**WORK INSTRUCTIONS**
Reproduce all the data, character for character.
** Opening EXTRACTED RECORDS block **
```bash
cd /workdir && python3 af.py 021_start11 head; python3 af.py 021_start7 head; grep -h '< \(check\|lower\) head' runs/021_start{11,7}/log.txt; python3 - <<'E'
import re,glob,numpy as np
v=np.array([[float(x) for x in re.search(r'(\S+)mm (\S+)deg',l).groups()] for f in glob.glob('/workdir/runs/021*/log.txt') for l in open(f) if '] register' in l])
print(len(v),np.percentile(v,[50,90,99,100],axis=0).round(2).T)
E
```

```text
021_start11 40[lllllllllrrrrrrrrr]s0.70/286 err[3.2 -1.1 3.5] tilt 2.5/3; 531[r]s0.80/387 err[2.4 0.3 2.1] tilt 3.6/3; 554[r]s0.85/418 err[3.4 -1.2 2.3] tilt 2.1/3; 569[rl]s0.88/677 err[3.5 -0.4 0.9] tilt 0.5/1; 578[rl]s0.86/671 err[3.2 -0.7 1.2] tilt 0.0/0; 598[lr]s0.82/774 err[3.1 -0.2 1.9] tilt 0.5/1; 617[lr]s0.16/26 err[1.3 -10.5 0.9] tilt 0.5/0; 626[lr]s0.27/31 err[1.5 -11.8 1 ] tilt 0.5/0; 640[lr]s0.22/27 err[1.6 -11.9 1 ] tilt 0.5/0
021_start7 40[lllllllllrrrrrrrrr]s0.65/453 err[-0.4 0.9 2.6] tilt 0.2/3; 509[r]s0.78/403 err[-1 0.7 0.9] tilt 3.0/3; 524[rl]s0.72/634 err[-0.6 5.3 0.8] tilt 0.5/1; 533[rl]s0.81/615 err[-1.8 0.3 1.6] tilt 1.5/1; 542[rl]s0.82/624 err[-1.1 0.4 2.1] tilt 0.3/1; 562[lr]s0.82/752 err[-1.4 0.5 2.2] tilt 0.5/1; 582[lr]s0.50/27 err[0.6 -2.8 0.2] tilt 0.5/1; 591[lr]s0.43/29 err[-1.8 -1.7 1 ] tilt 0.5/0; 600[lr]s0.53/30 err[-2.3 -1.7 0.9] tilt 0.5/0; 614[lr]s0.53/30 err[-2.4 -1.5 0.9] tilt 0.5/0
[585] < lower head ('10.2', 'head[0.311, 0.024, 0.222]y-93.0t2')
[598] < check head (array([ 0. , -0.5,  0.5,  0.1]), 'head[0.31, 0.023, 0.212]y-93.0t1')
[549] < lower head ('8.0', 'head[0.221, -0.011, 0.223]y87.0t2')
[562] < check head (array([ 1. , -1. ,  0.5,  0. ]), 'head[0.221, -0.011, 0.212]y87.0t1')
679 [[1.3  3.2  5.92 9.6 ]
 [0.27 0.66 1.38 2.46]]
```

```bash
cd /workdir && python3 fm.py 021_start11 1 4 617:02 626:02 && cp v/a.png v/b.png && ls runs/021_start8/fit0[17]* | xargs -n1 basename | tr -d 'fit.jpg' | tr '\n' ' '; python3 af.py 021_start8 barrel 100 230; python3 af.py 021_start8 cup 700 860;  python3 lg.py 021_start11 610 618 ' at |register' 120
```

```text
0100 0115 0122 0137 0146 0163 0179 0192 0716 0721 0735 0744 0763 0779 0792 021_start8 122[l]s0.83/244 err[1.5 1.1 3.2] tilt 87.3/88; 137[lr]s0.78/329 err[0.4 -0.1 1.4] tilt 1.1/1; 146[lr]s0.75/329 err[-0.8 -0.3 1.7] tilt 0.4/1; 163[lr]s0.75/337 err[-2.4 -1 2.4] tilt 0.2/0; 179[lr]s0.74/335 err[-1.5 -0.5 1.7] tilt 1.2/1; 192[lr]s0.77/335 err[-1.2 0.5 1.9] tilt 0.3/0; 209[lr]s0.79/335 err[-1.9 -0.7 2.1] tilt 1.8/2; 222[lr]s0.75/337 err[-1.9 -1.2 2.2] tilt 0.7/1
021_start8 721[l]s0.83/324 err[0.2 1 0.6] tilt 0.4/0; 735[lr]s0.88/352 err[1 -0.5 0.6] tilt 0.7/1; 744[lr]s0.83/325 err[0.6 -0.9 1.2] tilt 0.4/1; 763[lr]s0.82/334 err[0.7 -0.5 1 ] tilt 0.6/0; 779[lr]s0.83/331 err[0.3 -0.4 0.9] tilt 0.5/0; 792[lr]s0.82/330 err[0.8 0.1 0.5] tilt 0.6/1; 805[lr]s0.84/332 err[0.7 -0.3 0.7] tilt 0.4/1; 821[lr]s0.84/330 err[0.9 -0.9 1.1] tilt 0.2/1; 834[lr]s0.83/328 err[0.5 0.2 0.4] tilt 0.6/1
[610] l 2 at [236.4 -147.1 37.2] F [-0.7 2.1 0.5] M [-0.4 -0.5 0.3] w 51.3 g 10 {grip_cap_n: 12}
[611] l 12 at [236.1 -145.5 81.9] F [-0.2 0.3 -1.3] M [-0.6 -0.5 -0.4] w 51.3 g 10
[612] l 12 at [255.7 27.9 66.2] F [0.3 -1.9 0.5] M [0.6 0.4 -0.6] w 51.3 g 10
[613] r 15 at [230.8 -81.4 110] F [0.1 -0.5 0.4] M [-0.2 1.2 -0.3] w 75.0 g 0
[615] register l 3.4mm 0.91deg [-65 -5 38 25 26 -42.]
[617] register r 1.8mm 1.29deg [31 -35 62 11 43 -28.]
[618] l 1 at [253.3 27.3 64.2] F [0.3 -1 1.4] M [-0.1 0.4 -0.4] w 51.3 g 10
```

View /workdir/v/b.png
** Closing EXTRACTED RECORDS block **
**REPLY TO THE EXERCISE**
```bash
cd /workdir && python3 af.py 021_start11 head; python3 af.py 021_start7 head; grep -h '< \(check\|lower\) head' runs/021_start{11,7}/log.txt; python3 - <<'E'
import re,glob,numpy as np
v=np.array([[float(x) for x in re.search(r'(\S+)mm (\S+)deg',l).groups()] for f in glob.glob('/workdir/runs/021*/log.txt') for l in open(f) if '] register' in l])
print(len(v),np.percentile(v,[50,90,99,100],axis=0).round(2).T)
E
```

```text
021_start11 40[lllllllllrrrrrrrrr]s0.70/286 err[3.2 -1.1 3.5] tilt 2.5/3; 531[r]s0.80/387 err[2.4 0.3 2.1] tilt 3.6/3; 554[r]s0.85/418 err[3.4 -1.2 2.3] tilt 2.1/3; 569[rl]s0.88/677 err[3.5 -0.4 0.9] tilt 0.5/1; 578[rl]s0.86/671 err[3.2 -0.7 1.2] tilt 0.0/0; 598[lr]s0.82/774 err[3.1 -0.2 1.9] tilt 0.5/1; 617[lr]s0.16/26 err[1.3 -10.5 0.9] tilt 0.5/0; 626[lr]s0.27/31 err[1.5 -11.8 1 ] tilt 0.5/0; 640[lr]s0.22/27 err[1.6 -11.9 1 ] tilt 0.5/0
021_start7 40[lllllllllrrrrrrrrr]s0.65/453 err[-0.4 0.9 2.6] tilt 0.2/3; 509[r]s0.78/403 err[-1 0.7 0.9] tilt 3.0/3; 524[rl]s0.72/634 err[-0.6 5.3 0.8] tilt 0.5/1; 533[rl]s0.81/615 err[-1.8 0.3 1.6] tilt 1.5/1; 542[rl]s0.82/624 err[-1.1 0.4 2.1] tilt 0.3/1; 562[lr]s0.82/752 err[-1.4 0.5 2.2] tilt 0.5/1; 582[lr]s0.50/27 err[0.6 -2.8 0.2] tilt 0.5/1; 591[lr]s0.43/29 err[-1.8 -1.7 1 ] tilt 0.5/0; 600[lr]s0.53/30 err[-2.3 -1.7 0.9] tilt 0.5/0; 614[lr]s0.53/30 err[-2.4 -1.5 0.9] tilt 0.5/0
[585] < lower head ('10.2', 'head[0.311, 0.024, 0.222]y-93.0t2')
[598] < check head (array([ 0. , -0.5,  0.5,  0.1]), 'head[0.31, 0.023, 0.212]y-93.0t1')
[549] < lower head ('8.0', 'head[0.221, -0.011, 0.223]y87.0t2')
[562] < check head (array([ 1. , -1. ,  0.5,  0. ]), 'head[0.221, -0.011, 0.212]y87.0t1')
679 [[1.3  3.2  5.92 9.6 ]
 [0.27 0.66 1.38 2.46]]
```

```bash
cd /workdir && python3 fm.py 021_start11 1 4 617:02 626:02 && cp v/a.png v/b.png && ls runs/021_start8/fit0[17]* | xargs -n1 basename | tr -d 'fit.jpg' | tr '\n' ' '; python3 af.py 021_start8 barrel 100 230; python3 af.py 021_start8 cup 700 860;  python3 lg.py 021_start11 610 618 ' at |register' 120
```

```text
0100 0115 0122 0137 0146 0163 0179 0192 0716 0721 0735 0744 0763 0779 0792 021_start8 122[l]s0.83/244 err[1.5 1.1 3.2] tilt 87.3/88; 137[lr]s0.78/329 err[0.4 -0.1 1.4] tilt 1.1/1; 146[lr]s0.75/329 err[-0.8 -0.3 1.7] tilt 0.4/1; 163[lr]s0.75/337 err[-2.4 -1 2.4] tilt 0.2/0; 179[lr]s0.74/335 err[-1.5 -0.5 1.7] tilt 1.2/1; 192[lr]s0.77/335 err[-1.2 0.5 1.9] tilt 0.3/0; 209[lr]s0.79/335 err[-1.9 -0.7 2.1] tilt 1.8/2; 222[lr]s0.75/337 err[-1.9 -1.2 2.2] tilt 0.7/1
021_start8 721[l]s0.83/324 err[0.2 1 0.6] tilt 0.4/0; 735[lr]s0.88/352 err[1 -0.5 0.6] tilt 0.7/1; 744[lr]s0.83/325 err[0.6 -0.9 1.2] tilt 0.4/1; 763[lr]s0.82/334 err[0.7 -0.5 1 ] tilt 0.6/0; 779[lr]s0.83/331 err[0.3 -0.4 0.9] tilt 0.5/0; 792[lr]s0.82/330 err[0.8 0.1 0.5] tilt 0.6/1; 805[lr]s0.84/332 err[0.7 -0.3 0.7] tilt 0.4/1; 821[lr]s0.84/330 err[0.9 -0.9 1.1] tilt 0.2/1; 834[lr]s0.83/328 err[0.5 0.2 0.4] tilt 0.6/1
[610] l 2 at [236.4 -147.1 37.2] F [-0.7 2.1 0.5] M [-0.4 -0.5 0.3] w 51.3 g 10 {grip_cap_n: 12}
[611] l 12 at [236.1 -145.5 81.9] F [-0.2 0.3 -1.3] M [-0.6 -0.5 -0.4] w 51.3 g 10
[612] l 12 at [255.7 27.9 66.2] F [0.3 -1.9 0.5] M [0.6 0.4 -0.6] w 51.3 g 10
[613] r 15 at [230.8 -81.4 110] F [0.1 -0.5 0.4] M [-0.2 1.2 -0.3] w 75.0 g 0
[615] register l 3.4mm 0.91deg [-65 -5 38 25 26 -42.]
[617] register r 1.8mm 1.29deg [31 -35 62 11 43 -28.]
[618] l 1 at [253.3 27.3 64.2] F [0.3 -1 1.4] M [-0.1 0.4 -0.4] w 51.3 g 10
```

View /workdir/v/b.png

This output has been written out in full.